Correio Braziliense
postado em 10/02/2020 04:06
Periferia Brasília
A faxineira e os dois filhos entraram no carro. Pegariam uma carona do Lago Sul até uma estação do metrô, um trem para Ceilândia, por último, um Uber para casa. “Dá pra ir a pé. É uma meia hora. Mas, chovendo e com criança, não dá, né?”, explica. Não é a primeira nem a última mãe a precisar de mais de uma condução para ir para casa no Distrito Federal e região metropolitana. O carro pega a Estrada Parque Dom Bosco e para de semáforo em semáforo. O motorista pergunta para as crianças em que série estão, se gostam de ler, e joga conversa fora com a mãe dos pequenos.

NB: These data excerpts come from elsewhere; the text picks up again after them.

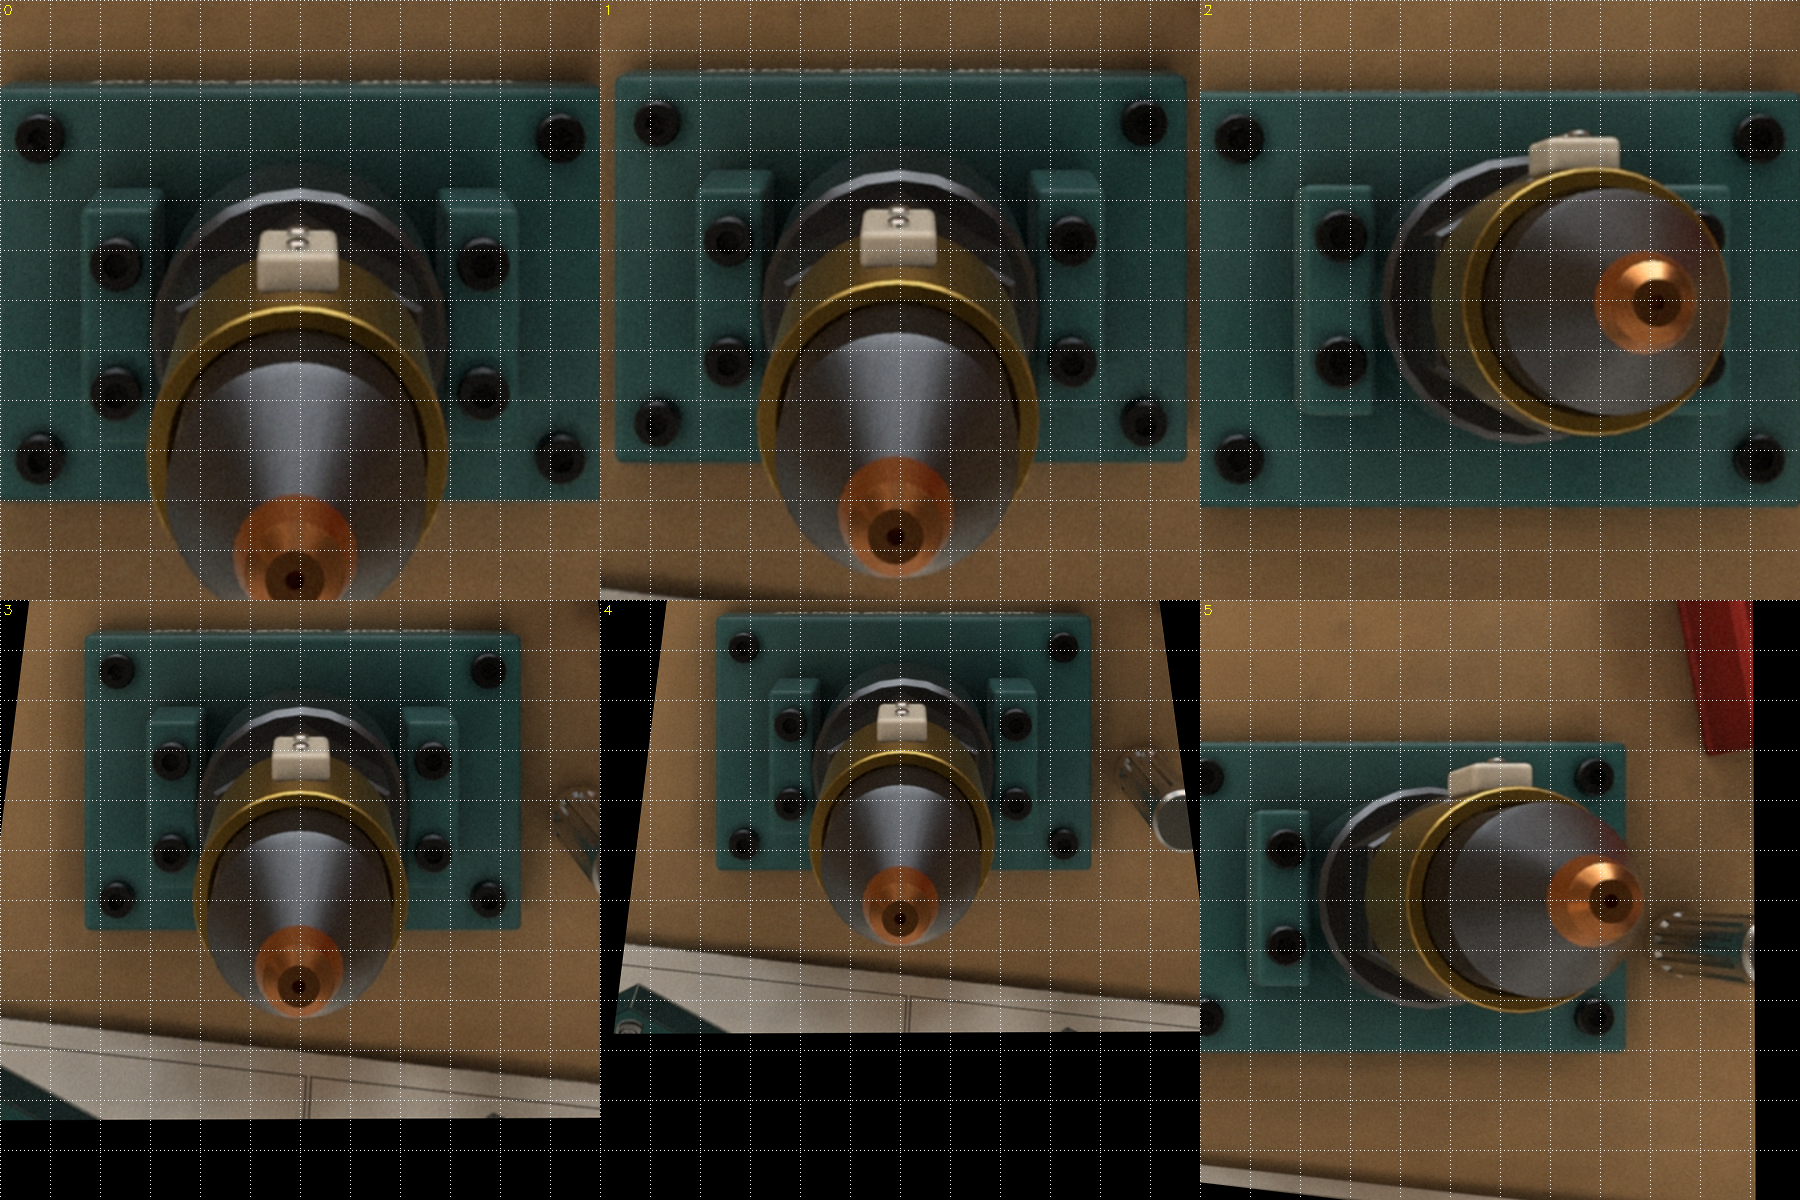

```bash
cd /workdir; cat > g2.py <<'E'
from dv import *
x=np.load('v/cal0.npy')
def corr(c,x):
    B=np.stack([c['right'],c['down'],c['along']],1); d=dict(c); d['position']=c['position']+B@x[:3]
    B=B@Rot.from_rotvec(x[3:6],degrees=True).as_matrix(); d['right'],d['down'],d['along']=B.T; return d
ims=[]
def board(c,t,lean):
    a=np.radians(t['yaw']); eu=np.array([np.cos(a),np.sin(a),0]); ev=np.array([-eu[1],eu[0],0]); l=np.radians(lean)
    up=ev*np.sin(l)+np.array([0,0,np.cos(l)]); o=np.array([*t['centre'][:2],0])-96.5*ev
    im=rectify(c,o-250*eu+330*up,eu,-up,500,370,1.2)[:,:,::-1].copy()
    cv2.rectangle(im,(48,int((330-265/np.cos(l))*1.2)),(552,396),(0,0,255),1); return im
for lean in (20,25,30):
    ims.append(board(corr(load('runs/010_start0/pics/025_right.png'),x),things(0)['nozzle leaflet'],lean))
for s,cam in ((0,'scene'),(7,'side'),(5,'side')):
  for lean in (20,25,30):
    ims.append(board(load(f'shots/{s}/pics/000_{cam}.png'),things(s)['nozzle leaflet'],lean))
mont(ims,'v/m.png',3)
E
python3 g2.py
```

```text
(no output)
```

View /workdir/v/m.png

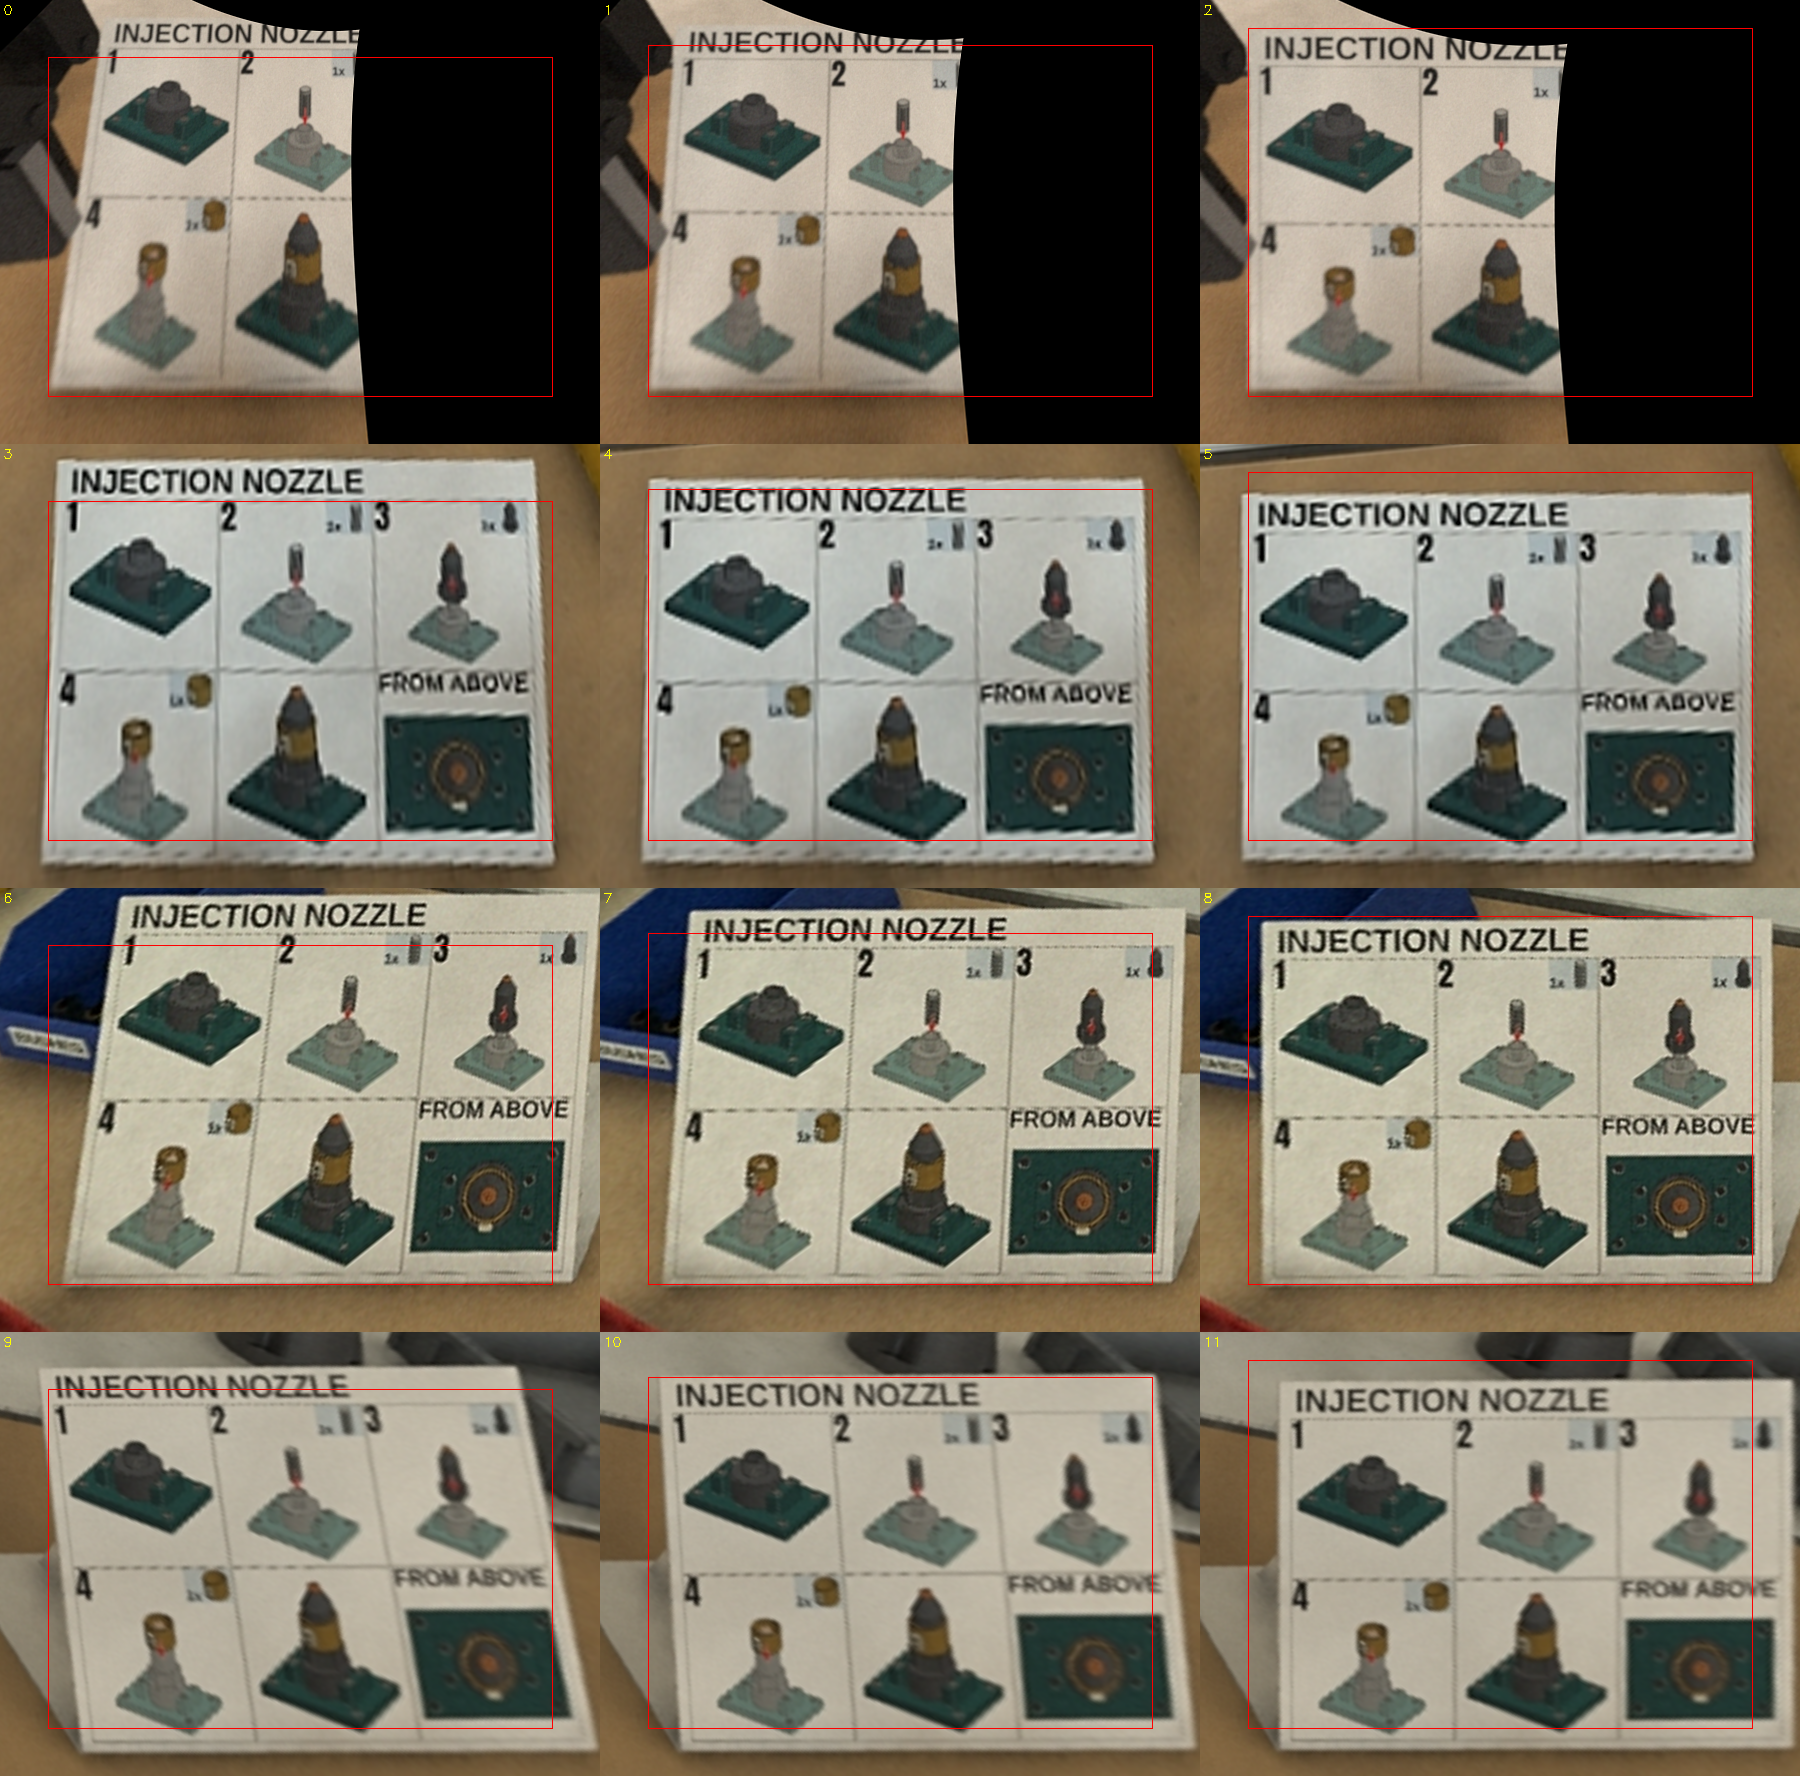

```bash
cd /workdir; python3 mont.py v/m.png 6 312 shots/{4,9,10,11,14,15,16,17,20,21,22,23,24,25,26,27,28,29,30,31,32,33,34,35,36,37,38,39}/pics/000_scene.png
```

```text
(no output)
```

Conversa vai, conversa vem, a mulher, que também trabalha em uma casa na Asa Sul, fala de como Brasília, às vezes, parece fria. As pessoas pouco se visitam, não falam com os vizinhos, etc, etc. Não é de todo verdade? Talvez. Mas, a ela, parece mais verdade que mentira. “Na minha Bahia, a gente vai na casa dos irmãos, vai visitar a mãe, conhece as pessoas da rua, os vizinhos…” O motorista entra na Ponte das Garças enquanto reflete sobre a situação. Seria um daqueles fascinantes casos de formação de um povo? Isso também vale para cidades? Mesmo cidades tão jovens?
Brasília fará 60 anos em abril. Já é uma senhora, diriam alguns. Mas, São Paulo foi fundada em 1554. Em 2054, fará 500 anos. Salvador, primeira capital do Brasil, é alguns anos mais velha. Data de 1549. Pirenópolis, aqui do lado, é de 1727. Luziânia é de 1746. E, para terminar a lista com chave de ouro, Planaltina, do lado de dentro do quadrilátero, é de 1859. Tirando por aí, os 60 anos que nos distanciam da época em que os membros do governo passavam a semana no Planalto Central para, na sexta ou no sábado, voltarem para casa, no Sudeste, é um quase nada. É possível defender que a sensação de despertencimento tenha diminuído muito. Mas, também, que ainda queima fria nos gestos despropositais das primeiras gerações nascidas na cidade.
O carro para no semáforo da L2. A via desaparece em uma curva leve à frente. Mas o motorista faz o retorno. O limpador de para-brisa vai para lá e para cá raspando o vidro molhado. As crianças observam a paisagem. A mulher segue falando. Não percebe quando compara a terra natal, que deixou aos 13, com Ceilândia. Guarda um certo arrependimento. Veio brigada com a mãe. Passou por dificuldades, cresceu, teve dois filhos. Ambos estudam. Do velho arrependimento ela salta para a percepção de que tudo está melhor e que as crianças têm muito mais oportunidades aqui. Ceilândia é um lugar bom de se morar. Ela não conhece tantos vizinhos, pois sai cedo e volta tarde, mas descreve uma liga comunitária mais forte na periferia.
Ceilândia fará 49 anos em 2020. Mas a Comunidade de Erradicação das Invasões (CEI) teve início antes da inauguração de Brasília, para retirar os acampamentos, favelas e comunidades de operários de perto do mármore branco da capital. As invasões foram institucionalizadas, mas nunca acabaram. Aquela gente que veio, principalmente, do Norte e do Nordeste, arriscou em busca de oportunidades melhores. Milhares migraram de pau-de-arara. Mulheres grávidas se submetiam à dura viagem a despeito do risco e do desconforto.
Muita gente dormiu ao relento até aqui. Reproduziu um estilo de vida ainda mais antigo em busca do Venturis Ventis da nova capital. Olhando pra trás, dá pra dizer que havia ao menos uma certeza. Ninguém ali voltaria para casa no fim de semana. Era para ficar. Talvez, Lindonéia Desaparecida esteja certa. Na formação de seu povo há mais permanecer, no meio de tanto estar, que estar no meio de tanto permanecer. No Eixo W, o carro entrou no estacionamento do Mcdonald’s. Chovia cerrado às 20h. A mulher desceu com os filhos e correu para a escada rolante do metrô. O motorista comprou um vinho e foi para casa, perto dali.